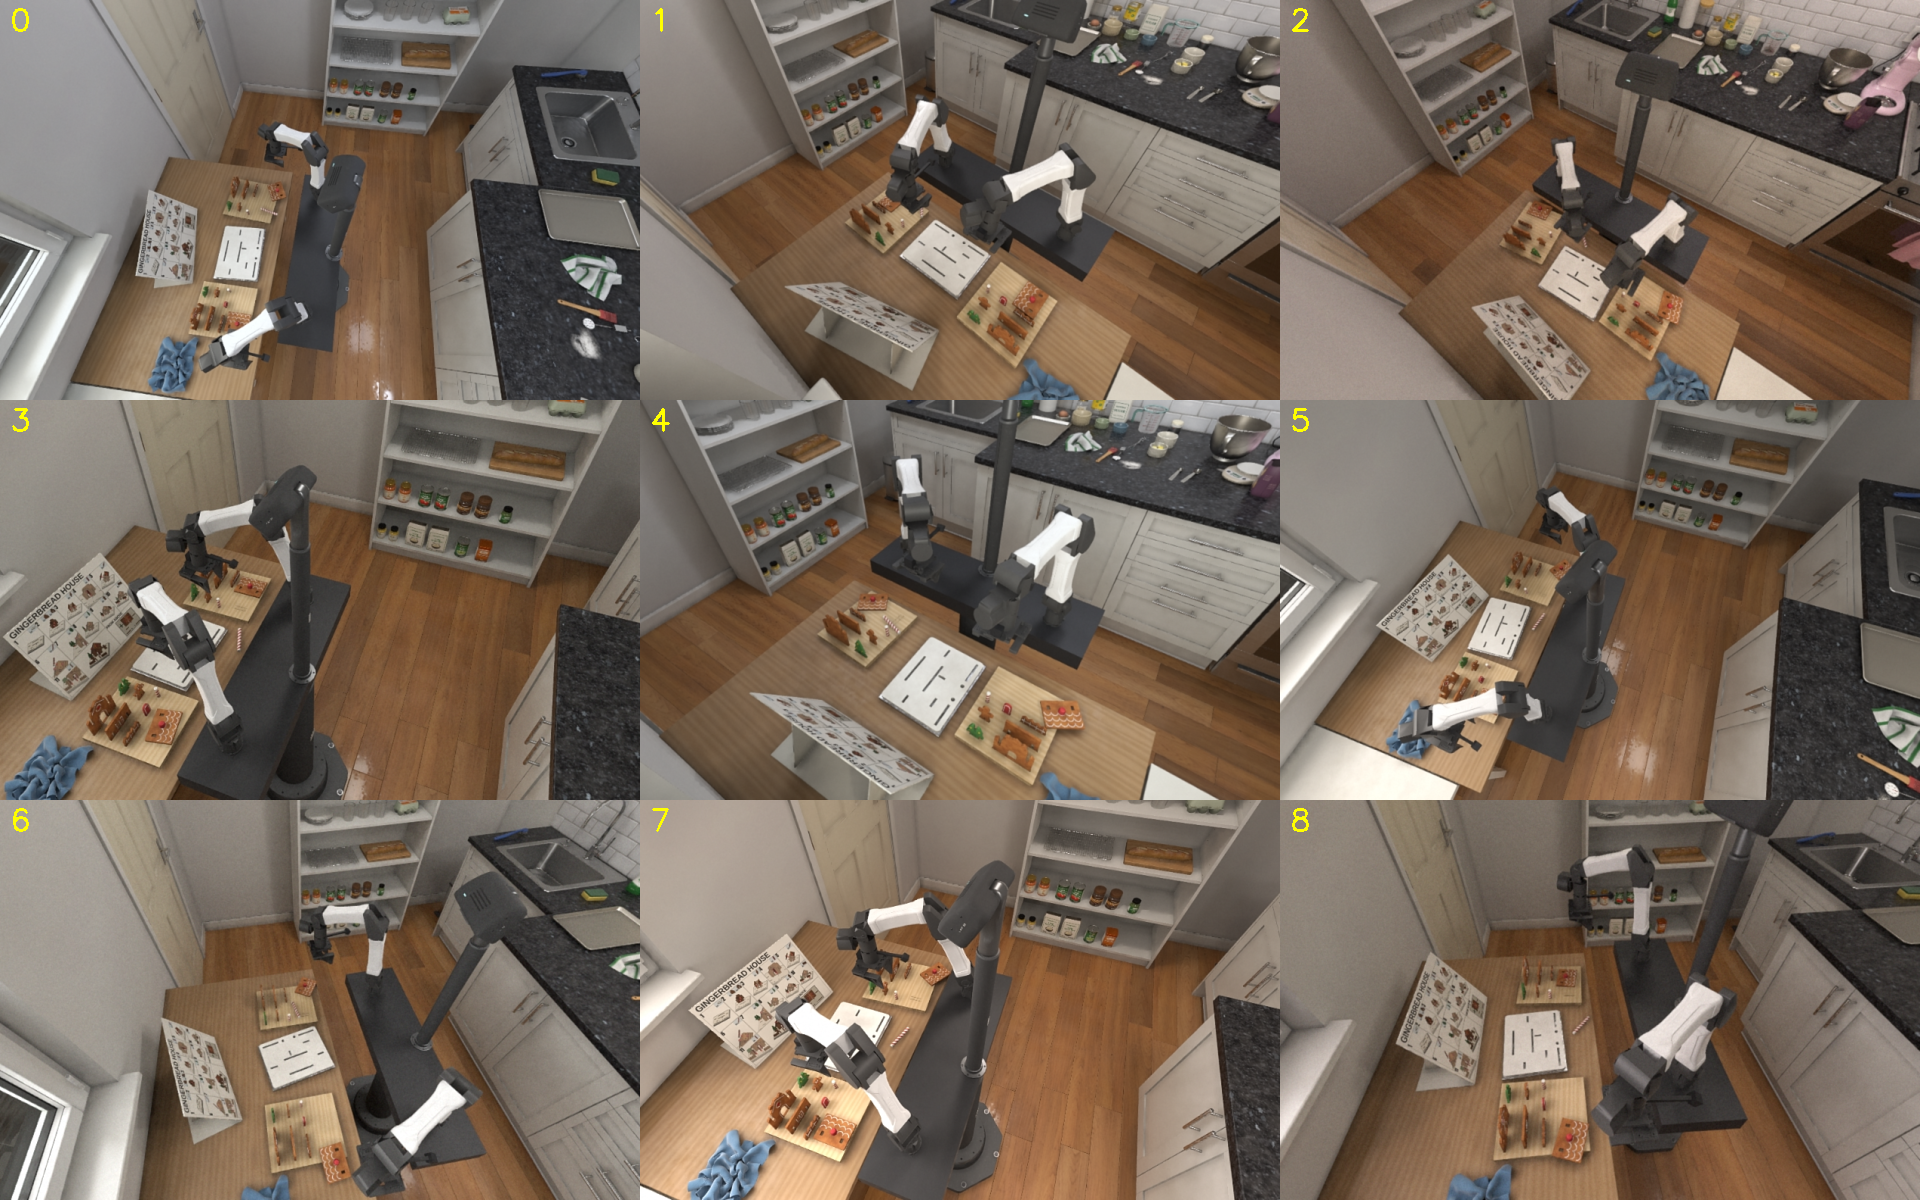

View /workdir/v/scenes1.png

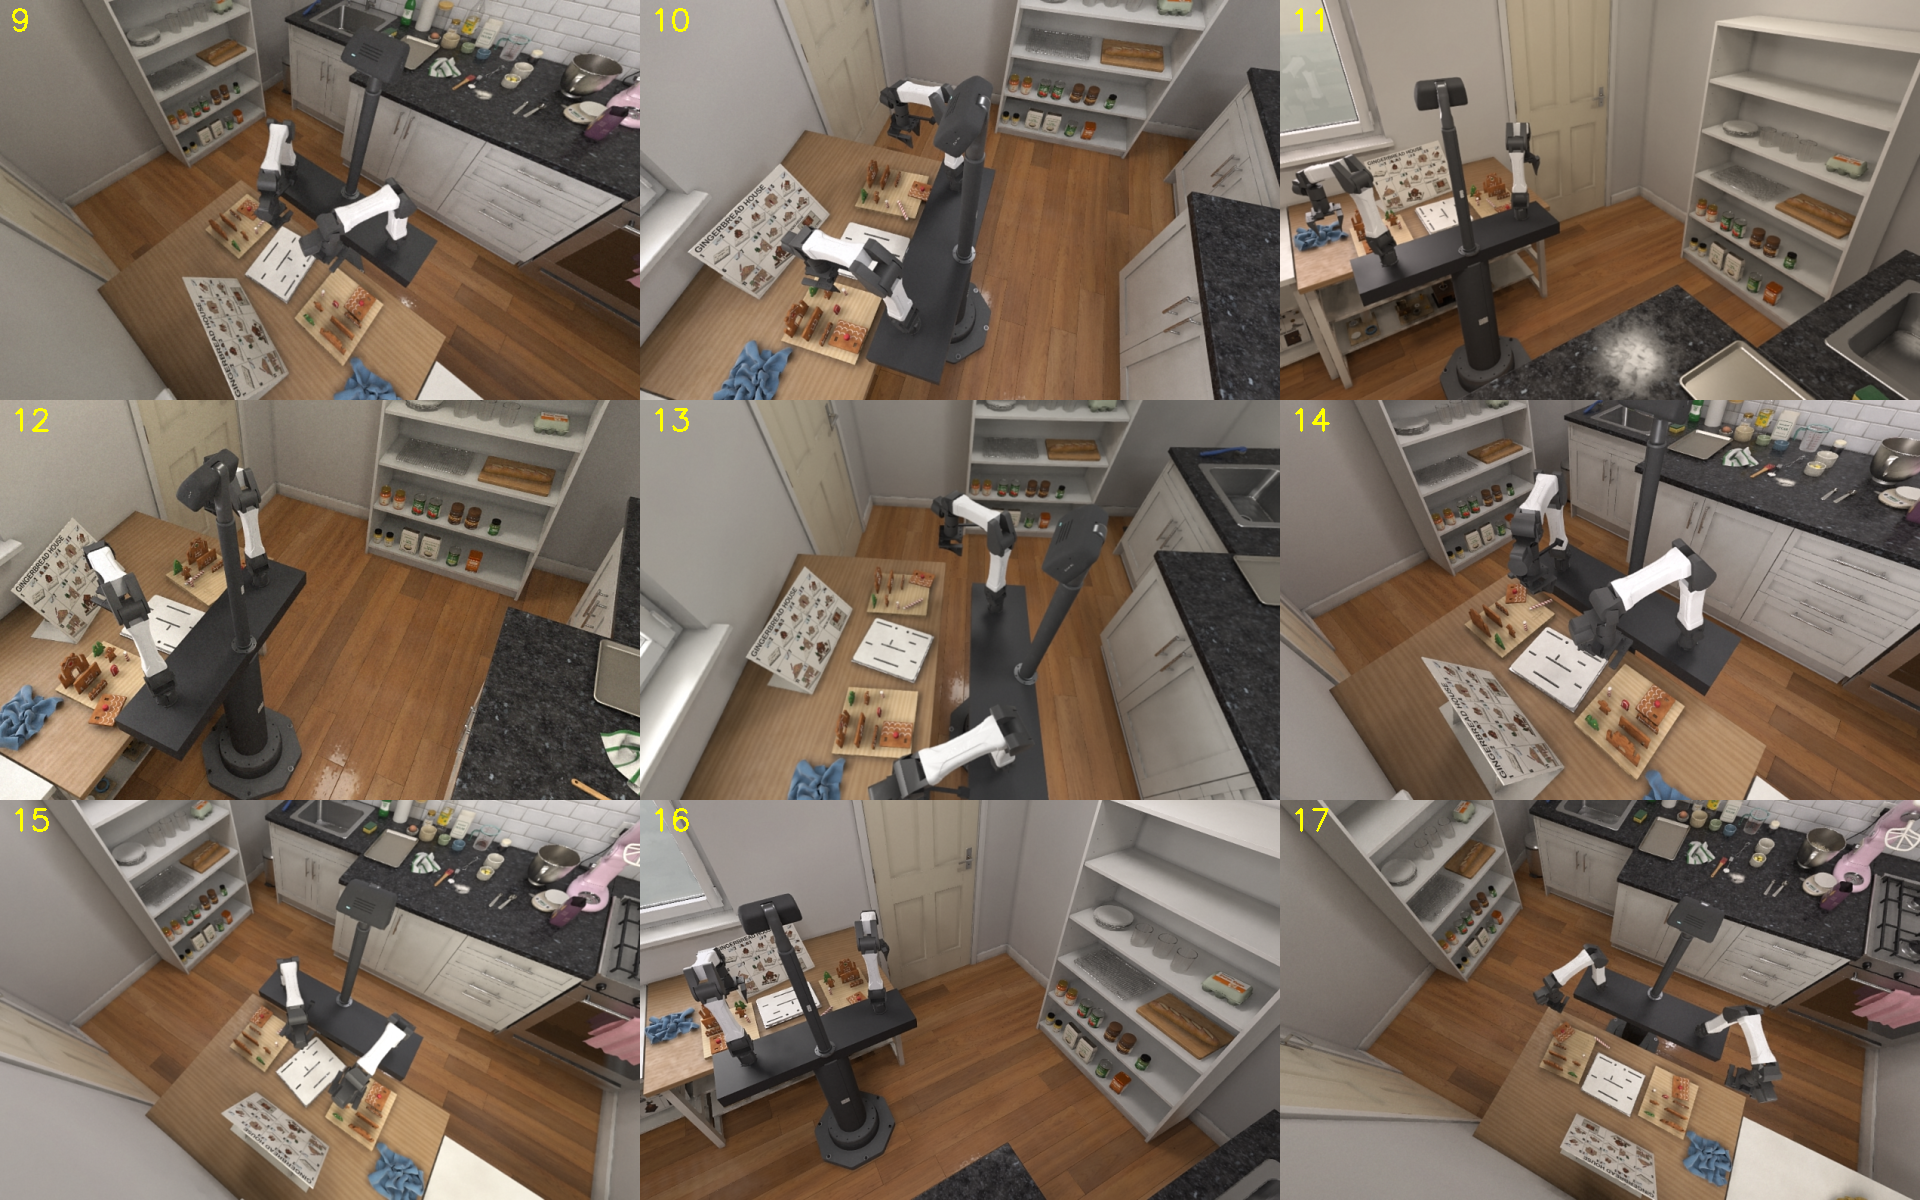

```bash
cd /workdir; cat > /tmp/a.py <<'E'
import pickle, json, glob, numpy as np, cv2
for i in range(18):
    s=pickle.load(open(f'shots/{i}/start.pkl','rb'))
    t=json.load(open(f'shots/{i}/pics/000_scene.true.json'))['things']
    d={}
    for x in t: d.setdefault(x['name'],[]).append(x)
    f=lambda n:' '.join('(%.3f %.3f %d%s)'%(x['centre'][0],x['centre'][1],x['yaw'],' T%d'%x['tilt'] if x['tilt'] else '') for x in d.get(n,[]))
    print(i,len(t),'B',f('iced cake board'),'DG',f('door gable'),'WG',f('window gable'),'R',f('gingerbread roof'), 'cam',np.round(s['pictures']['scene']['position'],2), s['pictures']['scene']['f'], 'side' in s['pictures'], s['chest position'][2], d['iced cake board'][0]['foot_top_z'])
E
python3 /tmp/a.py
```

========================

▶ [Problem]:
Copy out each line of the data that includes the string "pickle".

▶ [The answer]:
import pickle, json, glob, numpy as np, cv2
    s=pickle.load(open(f'shots/{i}/start.pkl','rb'))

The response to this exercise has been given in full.